Regia di Navot Papushado vedi scheda film
Mentre è uso piuttosto diffuso barcamenarsi tra una posizione e l’altra cercando di non scontentare nessuno, c’è ancora una sparuta minoranza con ben chiaro in testa che direzione imbeccare, dove andare a sferrare il colpo decisivo e quali modalità adottare per uncinare il proprio obiettivo.
Su un film qual è Gunpowder milkshake si possono esprimere i giudizi più disparati senza correre il rischio di essere assediati dai sensi di colpa, ma non si può proprio dire che non prenda una posizione. Di fatto, stabilisce confini netti, sceglie da che parte stare e agisce di conseguenza, perseguendo le interpellanze femministe in un universo cinematografico che, pur essendo dominato dagli uomini, le ha già viste più volte protagoniste (dalla vendetta di Kill Bill fino a sfondare tra i supereroi con Wonder woman).
Sam (Karen Gillan – Guardiani della galassia) è un sicario infallibile che lavora per un’organizzazione senza scrupoli chiamata Impresa, seguendo alla lettera gli ordini impartitigli da Nathan (Paul Giamatti – Sideways. In viaggio con Jack).
Di punto in bianco, Sam si ritrova sola contro tutti quando uccide incautamente la persona sbagliata mandando su tutte le furie il temibile Jim McAlester (Ralph Ineson – The witch) e poi, per salvare la piccola Emily (Chloe Coleman – My spy), fallisce una missione considerata fondamentale.
Inseguita da decine di uomini con il preciso incarico di eliminarla, riceverà un aiuto cruciale da tre donne – Anna (Angela Bassett – Strange days), Florence (Michelle Yeoh – La tigre e il dragone) e Madeleine (Carla Gugino - Spy kids) – tutto fuorché arrendevoli, senza dimenticare che, dopo averla abbandonata parecchi anni prima, tornerà a farsi viva sua madre Scarlet (Lena Headey – Il trono di spade).
A cominciare dai cromatismi accentuati, Gunpowder milkshake è una pellicola dall’allestimento inequivocabile e ampolloso, redatto senza temere affatto di schierarsi e di scandire decisioni dirimenti, così come il suo regista israeliano Navot Papushado aveva già fatto intendere nel sorprendente Big bad wolves.

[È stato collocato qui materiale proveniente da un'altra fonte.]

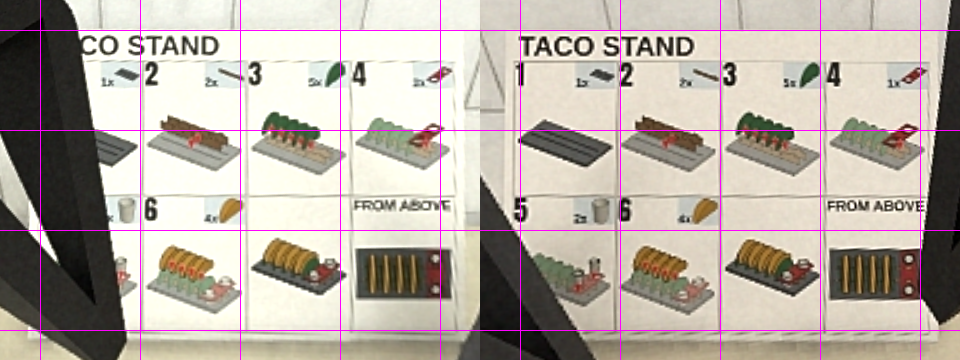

Dunque, rompe precocemente gli indugi facendo volare gli stracci a suon di chiassose randellate e mette in campo un temperamento agguerrito senza andare troppo per il sottile, dragando una landa dominata dalla violenza ma non priva di istinto protettivo, che vede la costituzione di due schieramenti in opposizione, in pratica contrapponendo tra loro uomini e donne.
Inoltre, attinge alla fonte del cinema di genere, con preferenze radicate nell’applicazione dai fumetti (per non andare troppo lontano, vedi ad esempio Polar e Guns akimbo), sfoderando un armamentario action esposto al gran completo, sprazzi di thriller in prevalenza rivolto alla vendetta, pillole di humour nero e addirittura tracce residuali di western.
Di conseguenza, l’imbottitura è quantitativamente considerevole, eccentrica e ludica, al contrario la traiettoria della storyline è decisamente consueta, programmatica e quindi largamente anticipabile, con una successione di eventi connessi attraverso agganci ridotti all’osso, al minimo indispensabile.
Un’impaginazione bizzosa, marchiata a ferro e fuoco dalle presenze femminili. Mentre Karen Gillan figura come elemento di assoluto rilievo essendo perennemente sotto i riflettori in versione macchina da guerra, Angela Bassett, Michelle Yeoh, Carla Gugino e Lena Headey collaborano in maniera fruttuosa, dando vita a un team affiatato che accentua la trasmissione della solidarietà femminile.
Computando i vari addendi che lo definiscono, Gunpowder milkshake è destinato a creare divisioni non troppo dissimili da quelle che ne siglano lo svolgimento. Verticalizza spesso e volentieri, oscilla tra onde alte e il mare calmo, distribuisce sparatorie pirotecniche, che assomigliano a balletti in virtù di musiche intonate alle contingenze e quindi armonizzanti, ed è talora situato in area saturazione, sostanzialmente cotto al sangue, tra ferite interiori ed esteriori, con un body count di un certo livello.
Esuberante e scomposto.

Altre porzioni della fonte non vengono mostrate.